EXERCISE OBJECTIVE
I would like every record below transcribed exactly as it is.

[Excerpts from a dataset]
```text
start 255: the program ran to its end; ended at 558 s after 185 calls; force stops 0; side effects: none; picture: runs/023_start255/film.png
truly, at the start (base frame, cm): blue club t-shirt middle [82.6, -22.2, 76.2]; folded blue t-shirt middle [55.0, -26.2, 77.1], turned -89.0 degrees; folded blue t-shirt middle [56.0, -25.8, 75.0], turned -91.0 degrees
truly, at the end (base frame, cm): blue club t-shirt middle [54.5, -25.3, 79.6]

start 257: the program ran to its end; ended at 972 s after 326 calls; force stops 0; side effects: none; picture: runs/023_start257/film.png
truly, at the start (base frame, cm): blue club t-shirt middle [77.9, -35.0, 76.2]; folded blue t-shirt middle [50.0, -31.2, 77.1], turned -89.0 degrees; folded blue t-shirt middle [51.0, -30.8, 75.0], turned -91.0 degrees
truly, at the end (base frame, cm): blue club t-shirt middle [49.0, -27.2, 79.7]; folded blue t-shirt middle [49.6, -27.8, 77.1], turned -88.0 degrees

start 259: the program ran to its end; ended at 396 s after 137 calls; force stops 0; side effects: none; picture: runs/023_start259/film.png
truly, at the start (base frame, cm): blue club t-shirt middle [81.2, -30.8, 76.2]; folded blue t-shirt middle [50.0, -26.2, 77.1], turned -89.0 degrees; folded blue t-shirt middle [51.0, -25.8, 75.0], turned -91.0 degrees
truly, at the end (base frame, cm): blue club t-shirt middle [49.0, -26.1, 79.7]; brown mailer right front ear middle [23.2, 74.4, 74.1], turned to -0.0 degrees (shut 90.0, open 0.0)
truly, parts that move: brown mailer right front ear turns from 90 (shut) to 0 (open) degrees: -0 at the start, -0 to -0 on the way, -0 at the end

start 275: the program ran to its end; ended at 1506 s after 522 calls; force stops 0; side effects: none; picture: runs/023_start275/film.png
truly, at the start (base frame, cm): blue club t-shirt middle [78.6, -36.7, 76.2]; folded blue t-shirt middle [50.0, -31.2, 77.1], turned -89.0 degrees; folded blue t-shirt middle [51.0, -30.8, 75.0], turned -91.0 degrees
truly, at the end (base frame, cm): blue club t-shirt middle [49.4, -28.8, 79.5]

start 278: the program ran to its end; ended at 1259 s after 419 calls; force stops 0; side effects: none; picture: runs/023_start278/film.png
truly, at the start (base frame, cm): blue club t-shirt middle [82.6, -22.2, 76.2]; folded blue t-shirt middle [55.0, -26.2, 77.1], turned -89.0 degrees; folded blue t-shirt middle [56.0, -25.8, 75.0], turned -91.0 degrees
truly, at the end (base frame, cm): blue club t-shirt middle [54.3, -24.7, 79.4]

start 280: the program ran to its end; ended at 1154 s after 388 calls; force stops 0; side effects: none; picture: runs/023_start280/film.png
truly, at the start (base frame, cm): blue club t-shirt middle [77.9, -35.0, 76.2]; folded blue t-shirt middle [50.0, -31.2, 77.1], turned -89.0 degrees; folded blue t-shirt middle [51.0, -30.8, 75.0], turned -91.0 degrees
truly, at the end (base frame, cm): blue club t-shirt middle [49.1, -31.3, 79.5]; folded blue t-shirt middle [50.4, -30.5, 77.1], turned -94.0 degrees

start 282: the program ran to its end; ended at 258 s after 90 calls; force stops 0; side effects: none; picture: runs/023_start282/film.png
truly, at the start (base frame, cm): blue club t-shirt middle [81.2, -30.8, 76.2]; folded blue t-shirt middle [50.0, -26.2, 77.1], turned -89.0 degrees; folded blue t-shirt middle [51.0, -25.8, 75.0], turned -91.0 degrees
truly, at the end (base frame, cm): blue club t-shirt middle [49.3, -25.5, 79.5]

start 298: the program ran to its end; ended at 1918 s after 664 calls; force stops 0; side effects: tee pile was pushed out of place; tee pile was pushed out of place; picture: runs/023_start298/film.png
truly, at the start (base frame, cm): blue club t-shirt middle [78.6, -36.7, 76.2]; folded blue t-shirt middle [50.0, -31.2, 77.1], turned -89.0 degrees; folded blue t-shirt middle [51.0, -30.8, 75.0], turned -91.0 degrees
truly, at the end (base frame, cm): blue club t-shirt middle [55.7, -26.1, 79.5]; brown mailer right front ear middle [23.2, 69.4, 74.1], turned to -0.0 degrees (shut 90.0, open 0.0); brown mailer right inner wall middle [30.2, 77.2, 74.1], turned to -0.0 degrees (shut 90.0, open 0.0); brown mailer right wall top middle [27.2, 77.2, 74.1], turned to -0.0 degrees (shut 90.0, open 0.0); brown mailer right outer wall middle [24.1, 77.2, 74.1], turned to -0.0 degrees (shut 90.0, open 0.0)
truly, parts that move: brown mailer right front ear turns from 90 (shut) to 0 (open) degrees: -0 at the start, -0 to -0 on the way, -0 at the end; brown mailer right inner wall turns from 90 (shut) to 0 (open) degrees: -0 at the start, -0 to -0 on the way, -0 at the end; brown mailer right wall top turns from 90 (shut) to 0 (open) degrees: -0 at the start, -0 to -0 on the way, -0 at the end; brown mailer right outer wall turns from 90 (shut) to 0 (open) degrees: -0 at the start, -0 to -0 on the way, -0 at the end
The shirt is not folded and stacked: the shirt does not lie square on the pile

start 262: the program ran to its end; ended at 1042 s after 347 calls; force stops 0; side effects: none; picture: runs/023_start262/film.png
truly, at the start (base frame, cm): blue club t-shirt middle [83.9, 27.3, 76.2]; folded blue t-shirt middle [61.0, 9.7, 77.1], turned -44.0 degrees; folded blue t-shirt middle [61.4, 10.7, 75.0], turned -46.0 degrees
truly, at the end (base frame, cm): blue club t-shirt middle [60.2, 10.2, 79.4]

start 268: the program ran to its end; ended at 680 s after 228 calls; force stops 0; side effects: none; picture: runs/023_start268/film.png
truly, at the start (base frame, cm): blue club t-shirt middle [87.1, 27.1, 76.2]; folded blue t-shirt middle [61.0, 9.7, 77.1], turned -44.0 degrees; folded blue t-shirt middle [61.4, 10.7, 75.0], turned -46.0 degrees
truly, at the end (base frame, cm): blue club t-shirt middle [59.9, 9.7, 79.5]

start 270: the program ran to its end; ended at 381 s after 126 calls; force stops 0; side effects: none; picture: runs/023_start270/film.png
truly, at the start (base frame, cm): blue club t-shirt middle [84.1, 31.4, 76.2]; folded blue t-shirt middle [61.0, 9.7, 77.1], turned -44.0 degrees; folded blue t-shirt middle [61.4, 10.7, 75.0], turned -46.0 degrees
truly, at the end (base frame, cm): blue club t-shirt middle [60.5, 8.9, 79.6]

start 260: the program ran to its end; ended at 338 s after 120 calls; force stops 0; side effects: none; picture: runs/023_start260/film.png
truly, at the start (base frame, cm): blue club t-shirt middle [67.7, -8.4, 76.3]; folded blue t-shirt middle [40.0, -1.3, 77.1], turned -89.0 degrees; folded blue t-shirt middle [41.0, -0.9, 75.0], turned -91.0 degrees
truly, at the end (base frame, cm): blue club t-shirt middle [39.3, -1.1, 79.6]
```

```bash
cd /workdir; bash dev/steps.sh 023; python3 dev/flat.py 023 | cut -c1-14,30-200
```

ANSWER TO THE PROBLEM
```text
start 255: the program ran to its end; ended at 558 s after 185 calls; force stops 0; side effects: none; picture: runs/023_start255/film.png
truly, at the start (base frame, cm): blue club t-shirt middle [82.6, -22.2, 76.2]; folded blue t-shirt middle [55.0, -26.2, 77.1], turned -89.0 degrees; folded blue t-shirt middle [56.0, -25.8, 75.0], turned -91.0 degrees
truly, at the end (base frame, cm): blue club t-shirt middle [54.5, -25.3, 79.6]

start 257: the program ran to its end; ended at 972 s after 326 calls; force stops 0; side effects: none; picture: runs/023_start257/film.png
truly, at the start (base frame, cm): blue club t-shirt middle [77.9, -35.0, 76.2]; folded blue t-shirt middle [50.0, -31.2, 77.1], turned -89.0 degrees; folded blue t-shirt middle [51.0, -30.8, 75.0], turned -91.0 degrees
truly, at the end (base frame, cm): blue club t-shirt middle [49.0, -27.2, 79.7]; folded blue t-shirt middle [49.6, -27.8, 77.1], turned -88.0 degrees

start 259: the program ran to its end; ended at 396 s after 137 calls; force stops 0; side effects: none; picture: runs/023_start259/film.png
truly, at the start (base frame, cm): blue club t-shirt middle [81.2, -30.8, 76.2]; folded blue t-shirt middle [50.0, -26.2, 77.1], turned -89.0 degrees; folded blue t-shirt middle [51.0, -25.8, 75.0], turned -91.0 degrees
truly, at the end (base frame, cm): blue club t-shirt middle [49.0, -26.1, 79.7]; brown mailer right front ear middle [23.2, 74.4, 74.1], turned to -0.0 degrees (shut 90.0, open 0.0)
truly, parts that move: brown mailer right front ear turns from 90 (shut) to 0 (open) degrees: -0 at the start, -0 to -0 on the way, -0 at the end

start 275: the program ran to its end; ended at 1506 s after 522 calls; force stops 0; side effects: none; picture: runs/023_start275/film.png
truly, at the start (base frame, cm): blue club t-shirt middle [78.6, -36.7, 76.2]; folded blue t-shirt middle [50.0, -31.2, 77.1], turned -89.0 degrees; folded blue t-shirt middle [51.0, -30.8, 75.0], turned -91.0 degrees
truly, at the end (base frame, cm): blue club t-shirt middle [49.4, -28.8, 79.5]

start 278: the program ran to its end; ended at 1259 s after 419 calls; force stops 0; side effects: none; picture: runs/023_start278/film.png
truly, at the start (base frame, cm): blue club t-shirt middle [82.6, -22.2, 76.2]; folded blue t-shirt middle [55.0, -26.2, 77.1], turned -89.0 degrees; folded blue t-shirt middle [56.0, -25.8, 75.0], turned -91.0 degrees
truly, at the end (base frame, cm): blue club t-shirt middle [54.3, -24.7, 79.4]

start 280: the program ran to its end; ended at 1154 s after 388 calls; force stops 0; side effects: none; picture: runs/023_start280/film.png
truly, at the start (base frame, cm): blue club t-shirt middle [77.9, -35.0, 76.2]; folded blue t-shirt middle [50.0, -31.2, 77.1], turned -89.0 degrees; folded blue t-shirt middle [51.0, -30.8, 75.0], turned -91.0 degrees
truly, at the end (base frame, cm): blue club t-shirt middle [49.1, -31.3, 79.5]; folded blue t-shirt middle [50.4, -30.5, 77.1], turned -94.0 degrees

start 282: the program ran to its end; ended at 258 s after 90 calls; force stops 0; side effects: none; picture: runs/023_start282/film.png
truly, at the start (base frame, cm): blue club t-shirt middle [81.2, -30.8, 76.2]; folded blue t-shirt middle [50.0, -26.2, 77.1], turned -89.0 degrees; folded blue t-shirt middle [51.0, -25.8, 75.0], turned -91.0 degrees
truly, at the end (base frame, cm): blue club t-shirt middle [49.3, -25.5, 79.5]

start 298: the program ran to its end; ended at 1918 s after 664 calls; force stops 0; side effects: tee pile was pushed out of place; tee pile was pushed out of place; picture: runs/023_start298/film.png
truly, at the start (base frame, cm): blue club t-shirt middle [78.6, -36.7, 76.2]; folded blue t-shirt middle [50.0, -31.2, 77.1], turned -89.0 degrees; folded blue t-shirt middle [51.0, -30.8, 75.0], turned -91.0 degrees
truly, at the end (base frame, cm): blue club t-shirt middle [55.7, -26.1, 79.5]; brown mailer right front ear middle [23.2, 69.4, 74.1], turned to -0.0 degrees (shut 90.0, open 0.0); brown mailer right inner wall middle [30.2, 77.2, 74.1], turned to -0.0 degrees (shut 90.0, open 0.0); brown mailer right wall top middle [27.2, 77.2, 74.1], turned to -0.0 degrees (shut 90.0, open 0.0); brown mailer right outer wall middle [24.1, 77.2, 74.1], turned to -0.0 degrees (shut 90.0, open 0.0)
truly, parts that move: brown mailer right front ear turns from 90 (shut) to 0 (open) degrees: -0 at the start, -0 to -0 on the way, -0 at the end; brown mailer right inner wall turns from 90 (shut) to 0 (open) degrees: -0 at the start, -0 to -0 on the way, -0 at the end; brown mailer right wall top turns from 90 (shut) to 0 (open) degrees: -0 at the start, -0 to -0 on the way, -0 at the end; brown mailer right outer wall turns from 90 (shut) to 0 (open) degrees: -0 at the start, -0 to -0 on the way, -0 at the end
The shirt is not folded and stacked: the shirt does not lie square on the pile

start 262: the program ran to its end; ended at 1042 s after 347 calls; force stops 0; side effects: none; picture: runs/023_start262/film.png
truly, at the start (base frame, cm): blue club t-shirt middle [83.9, 27.3, 76.2]; folded blue t-shirt middle [61.0, 9.7, 77.1], turned -44.0 degrees; folded blue t-shirt middle [61.4, 10.7, 75.0], turned -46.0 degrees
truly, at the end (base frame, cm): blue club t-shirt middle [60.2, 10.2, 79.4]

start 268: the program ran to its end; ended at 680 s after 228 calls; force stops 0; side effects: none; picture: runs/023_start268/film.png
truly, at the start (base frame, cm): blue club t-shirt middle [87.1, 27.1, 76.2]; folded blue t-shirt middle [61.0, 9.7, 77.1], turned -44.0 degrees; folded blue t-shirt middle [61.4, 10.7, 75.0], turned -46.0 degrees
truly, at the end (base frame, cm): blue club t-shirt middle [59.9, 9.7, 79.5]

start 270: the program ran to its end; ended at 381 s after 126 calls; force stops 0; side effects: none; picture: runs/023_start270/film.png
truly, at the start (base frame, cm): blue club t-shirt middle [84.1, 31.4, 76.2]; folded blue t-shirt middle [61.0, 9.7, 77.1], turned -44.0 degrees; folded blue t-shirt middle [61.4, 10.7, 75.0], turned -46.0 degrees
truly, at the end (base frame, cm): blue club t-shirt middle [60.5, 8.9, 79.6]

start 260: the program ran to its end; ended at 338 s after 120 calls; force stops 0; side effects: none; picture: runs/023_start260/film.png
truly, at the start (base frame, cm): blue club t-shirt middle [67.7, -8.4, 76.3]; folded blue t-shirt middle [40.0, -1.3, 77.1], turned -89.0 degrees; folded blue t-shirt middle [41.0, -0.9, 75.0], turned -91.0 degrees
truly, at the end (base frame, cm): blue club t-shirt middle [39.3, -1.1, 79.6]
```

```bash
cd /workdir; bash dev/steps.sh 023; python3 dev/flat.py 023 | cut -c1-14,30-200
```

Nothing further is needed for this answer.